Reaksi ramuan itu cepat, Harith yang tadinya mengerang kesakitan kini diam memejamkan matanya. Nafasnya masih ada, begitu pula dengan kikisan semacam bara api diwajahnya.
Namun saat ini kikisan bara api itu tidak secepat tadi. Kikisan itu melambat, Harith mulai tenang disana. Dengan sihirnya, Noella memindahkan tubuh kecil itu di atas ranjangnya.
"Sebenarnya ada apa dengan Kaisar?" Tanya Mikhail sambil menatap ke arah Kaisarnya.
Pagi ini baru saja ia memijakkan kakinya di Istana, namun suara teriakan dari beberapa Musketeers penjaga, membuat Mikhail berlari terbirit-birit menghampiri ruangan Harith.
Rupanya Kaisar nya itu sudah tergeletak disana sambil mengerang kesakitan. Beberapa Musketeers berlari keluar, berusaha mencari pertolongan. Mereka mencari Madam Geralda beserta Noella.
Saat itulah Mikhail dengan cekatan mulai mengeluarkan beberapa bahan ramuan dalam domainnya, meraciknya saat itu juga.

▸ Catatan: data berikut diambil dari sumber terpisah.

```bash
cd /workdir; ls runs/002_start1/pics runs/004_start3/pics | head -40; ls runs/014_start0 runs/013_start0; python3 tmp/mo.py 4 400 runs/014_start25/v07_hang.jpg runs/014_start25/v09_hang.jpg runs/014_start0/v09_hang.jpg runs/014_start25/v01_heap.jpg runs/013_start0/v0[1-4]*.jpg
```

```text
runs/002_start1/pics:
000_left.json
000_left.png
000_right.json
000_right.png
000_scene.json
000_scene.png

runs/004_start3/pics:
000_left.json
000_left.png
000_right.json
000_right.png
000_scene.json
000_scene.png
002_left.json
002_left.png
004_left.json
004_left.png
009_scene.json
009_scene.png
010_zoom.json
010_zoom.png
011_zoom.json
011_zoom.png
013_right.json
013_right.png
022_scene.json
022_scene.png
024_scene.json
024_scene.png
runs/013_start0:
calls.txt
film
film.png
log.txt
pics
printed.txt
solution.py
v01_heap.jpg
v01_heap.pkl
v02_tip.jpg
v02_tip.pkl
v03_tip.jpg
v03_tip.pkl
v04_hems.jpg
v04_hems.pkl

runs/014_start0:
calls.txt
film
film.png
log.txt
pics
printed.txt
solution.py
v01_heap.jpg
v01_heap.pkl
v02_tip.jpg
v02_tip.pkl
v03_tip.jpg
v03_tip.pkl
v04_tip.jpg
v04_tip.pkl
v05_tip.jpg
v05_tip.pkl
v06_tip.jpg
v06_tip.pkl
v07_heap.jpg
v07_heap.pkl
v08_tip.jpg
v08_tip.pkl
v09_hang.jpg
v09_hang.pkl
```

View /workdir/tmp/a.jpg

Bersamaan dengan itu, Madam Geralda datang membantunya.
"Ini Fananya!" Jawab Debora, Madam Geralda memperhatikan apa yang Debora ucapkan.
"Fana akan memakan hal yang hidup, jika hal itu meminta lebih dari kapasitas tubuhnya." Ucap Debora menjelaskan.
Dua Musketeers muda, Debora dan Mikhail sama sekali tak paham perihal apa yang Noella jelaskan namun mereka berusaha menuntut, kapasitas otak mereka agar memahami hal itu.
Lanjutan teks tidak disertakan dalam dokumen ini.